The case was then appealed to the SCC for resolution.
The SCC upheld the FCA’s decision that the matter should be remitted to the TCC to be redetermined, having regard to the effect of the licence agreement on the prices paid by Glaxo Canada for the supply of ranitidine from Swissco.
The SCC noted that the generic comparators the CRA put forth in its original assessment and that the TCC used do not reflect the economic and business reality of Glaxo Canada and, at least without adjustment, do not indicate the price that would be reasonable in the circumstances, had Glaxo Canada and Swissco been dealing at arm’s length.
According to the SCC, arm’s length comparisons under any of the OECD transfer pricing methods or other methods may be determined only after identifying the circumstances arising from the licence agreement that are linked to the supply agreement (which set the transfer prices of ranitidine).
The SCC noted that the court is required to determine whether the transfer price was greater than the amount that would have been reasonable in the circumstances, had the parties been dealing at arm’s length. If transactions other than the transaction being reviewed are relevant in determining this question, they must not be ignored.

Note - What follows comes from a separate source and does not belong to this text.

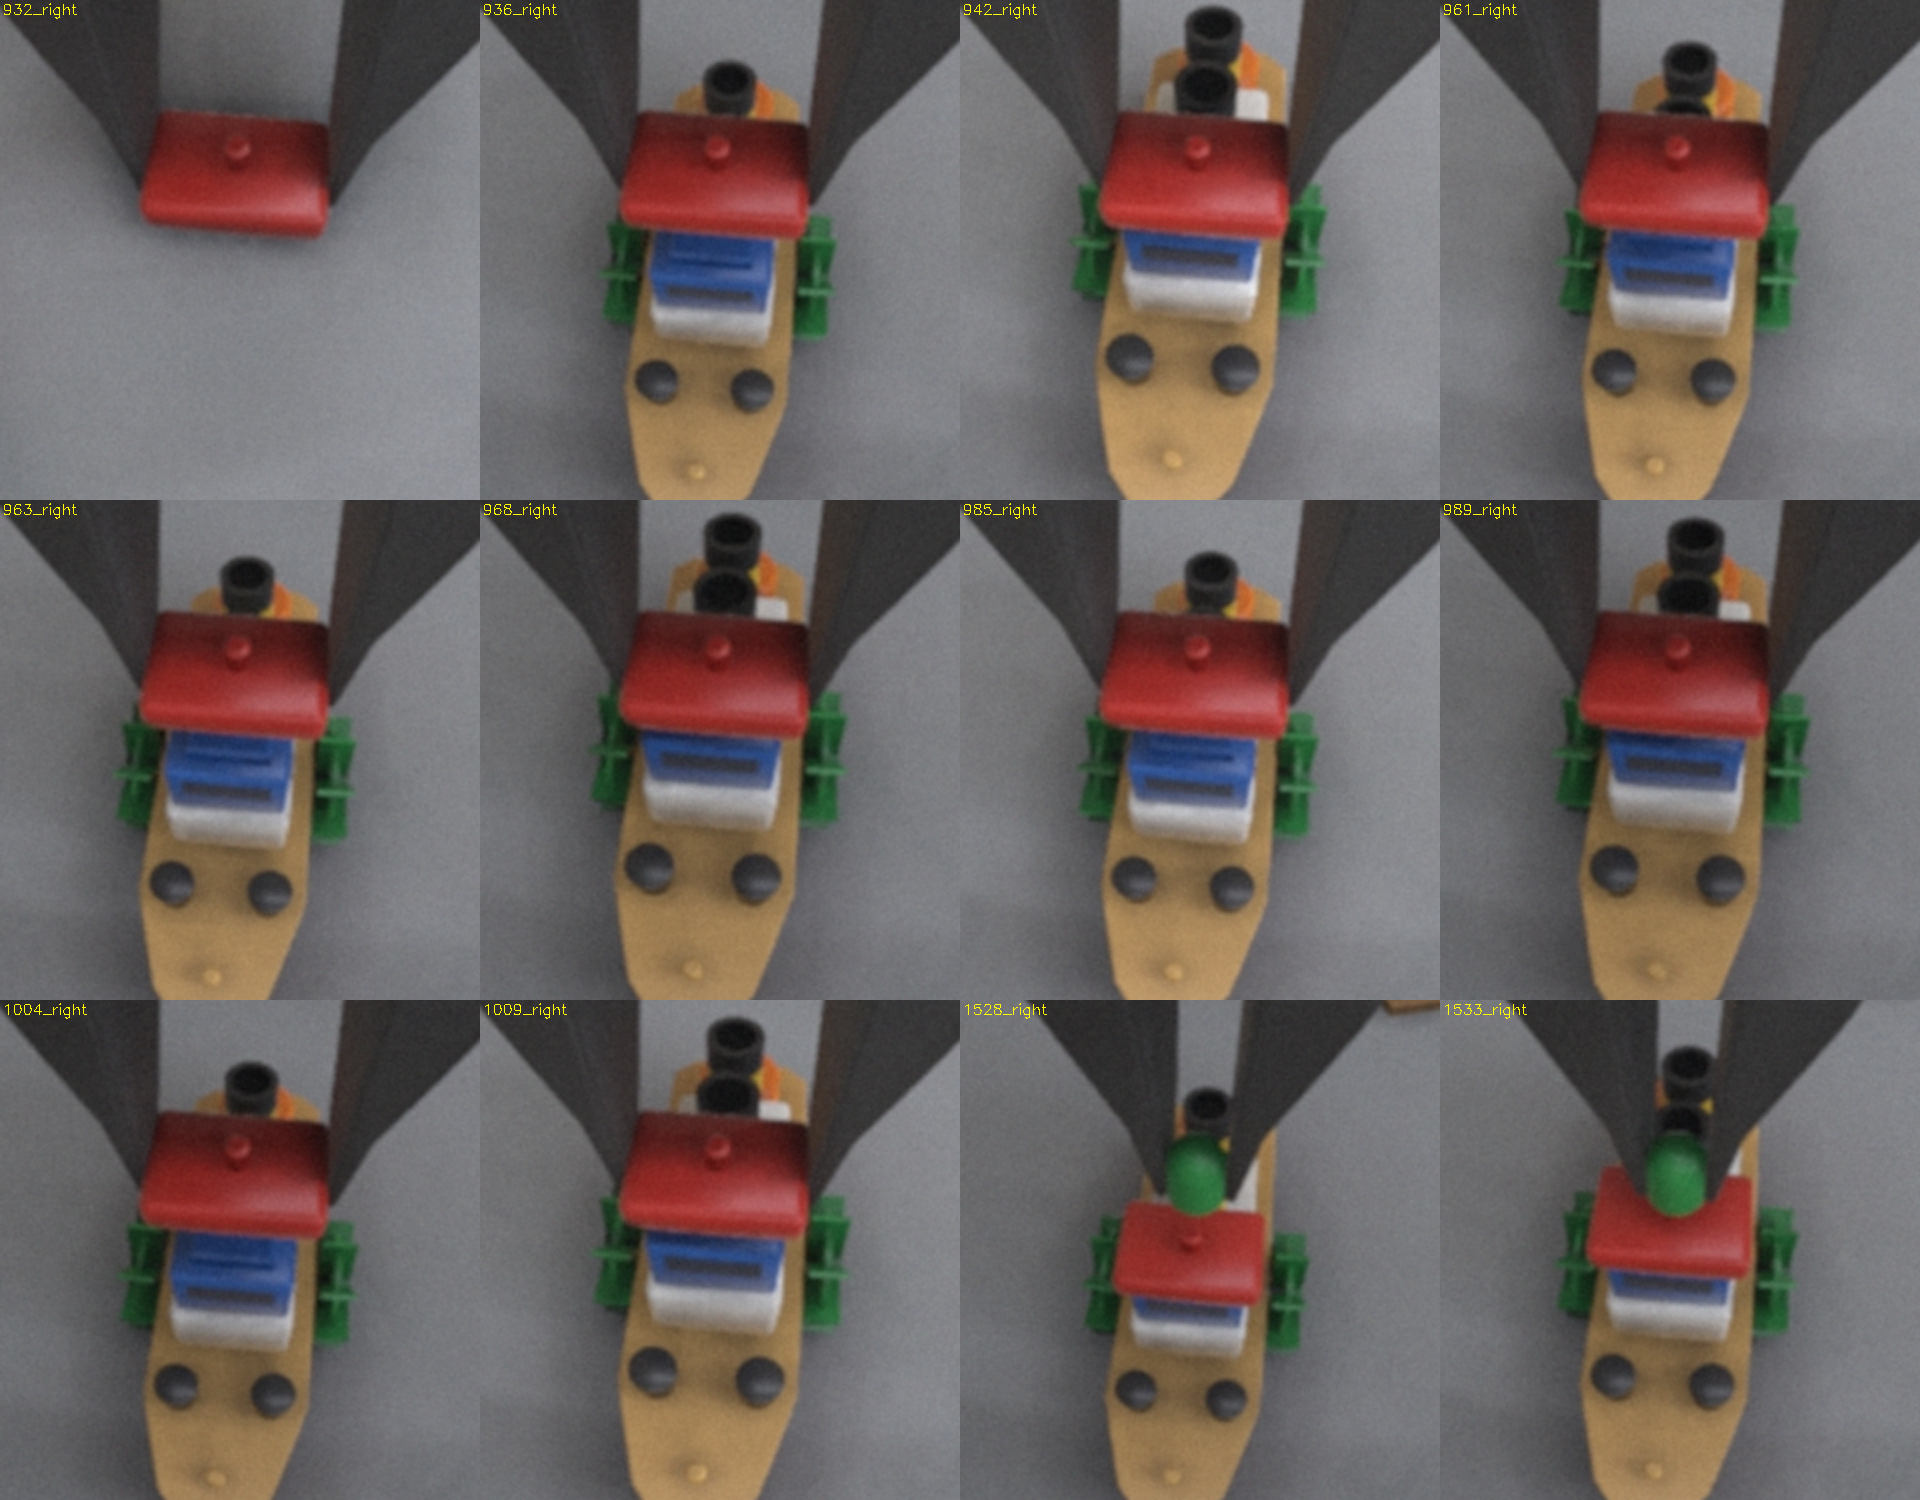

The SCC provided some guidance on the factors that the TCC should consider in redetermining the transfer price in this case. The SCC noted the reality that “transfer pricing is not an exact science”. It is doubtful that comparators will be identical in all material respects in almost any case. Therefore, some leeway must be allowed in the determination of the reasonable amount. As long as a transfer price is within what the court determines to be a reasonable range, the requirements of the law should be satisfied. If not, the court might select a point within a range it considers reasonable in the circumstances based on an average, median, mode or other appropriate statistical measure, having regard to the evidence that the court found to be relevant.
Second, the SCC stated that the respective roles and functions of Glaxo Canada and its parent company Glaxo Group should be kept in mind. Glaxo Canada engaged in the secondary manufacturing and marketing of Zantac. Glaxo Group owns the intellectual property and provided other rights and benefits to Glaxo Canada. According to the SCC, transfer pricing should not result in a misallocation of earnings that fails to take account of these different functions and the resources and risks inherent in each. Whether compensation for intellectual property rights is justified in this case is a matter for the TCC to determine.
The SCC noted that any compensation for intellectual property rights may be subject to withholding tax and that the TCC may address this issue at the retrial.
The contribution of intellectual property to profits is at the forefront of transfer pricing today, and is a significant focus of the OECD. Taxpayers are well advised to devote sufficient resources to identifying and pricing their value-driving intellectual properties.
Third, the SCC noted that prices between parties dealing at arm’s length will be established having regard to the independent interests of each party to the transaction. That means the interests of Glaxo Group and Glaxo Canada must both be considered. An appropriate determination under the arm’s length test should reflect these realities.
Fourth, the SCC pointed out that some evidence in this case indicates that arm’s length distributors have found it in their interest to acquire ranitidine from a Glaxo Group supplier, rather than from generic sources. This suggests that higher-than-generic transfer prices are justified and are not necessarily greater than a reasonable amount under Canada’s transfer pricing law.